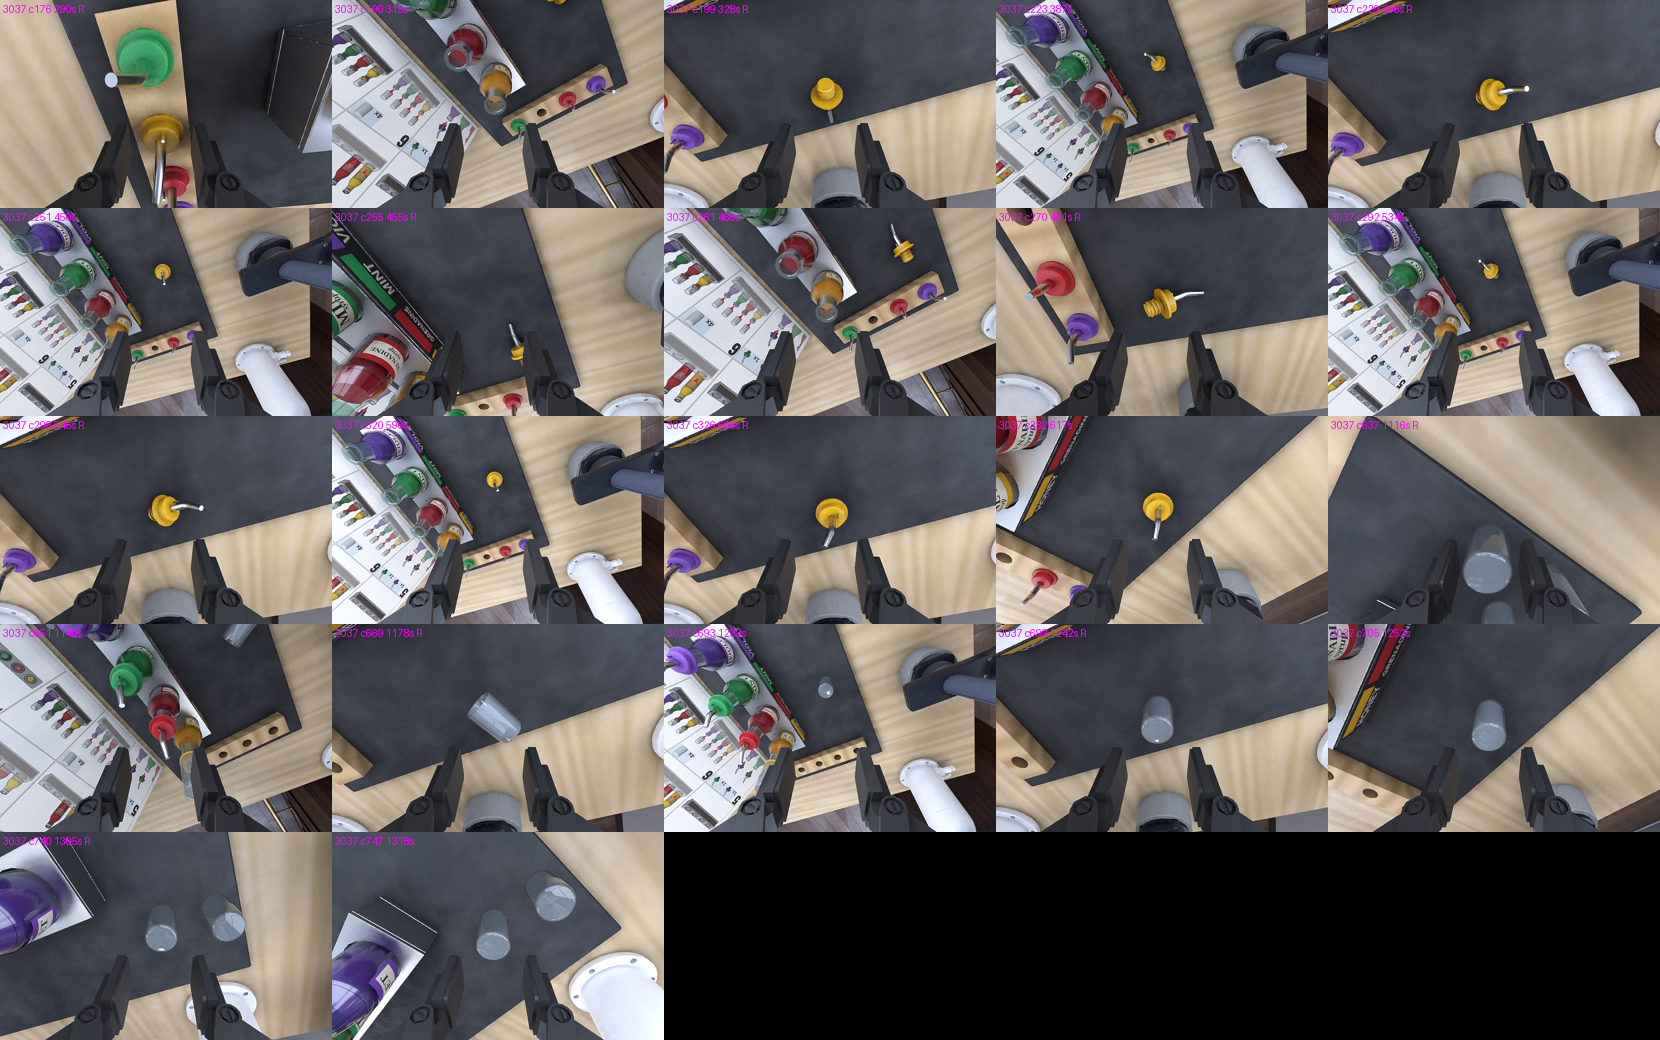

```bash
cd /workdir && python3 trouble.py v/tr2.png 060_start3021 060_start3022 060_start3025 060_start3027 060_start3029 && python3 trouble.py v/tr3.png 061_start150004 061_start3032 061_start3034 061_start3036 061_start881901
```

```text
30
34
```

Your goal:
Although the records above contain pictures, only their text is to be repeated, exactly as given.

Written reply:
```bash
cd /workdir && python3 trouble.py v/tr2.png 060_start3021 060_start3022 060_start3025 060_start3027 060_start3029 && python3 trouble.py v/tr3.png 061_start150004 061_start3032 061_start3034 061_start3036 061_start881901
```

```text
30
34
```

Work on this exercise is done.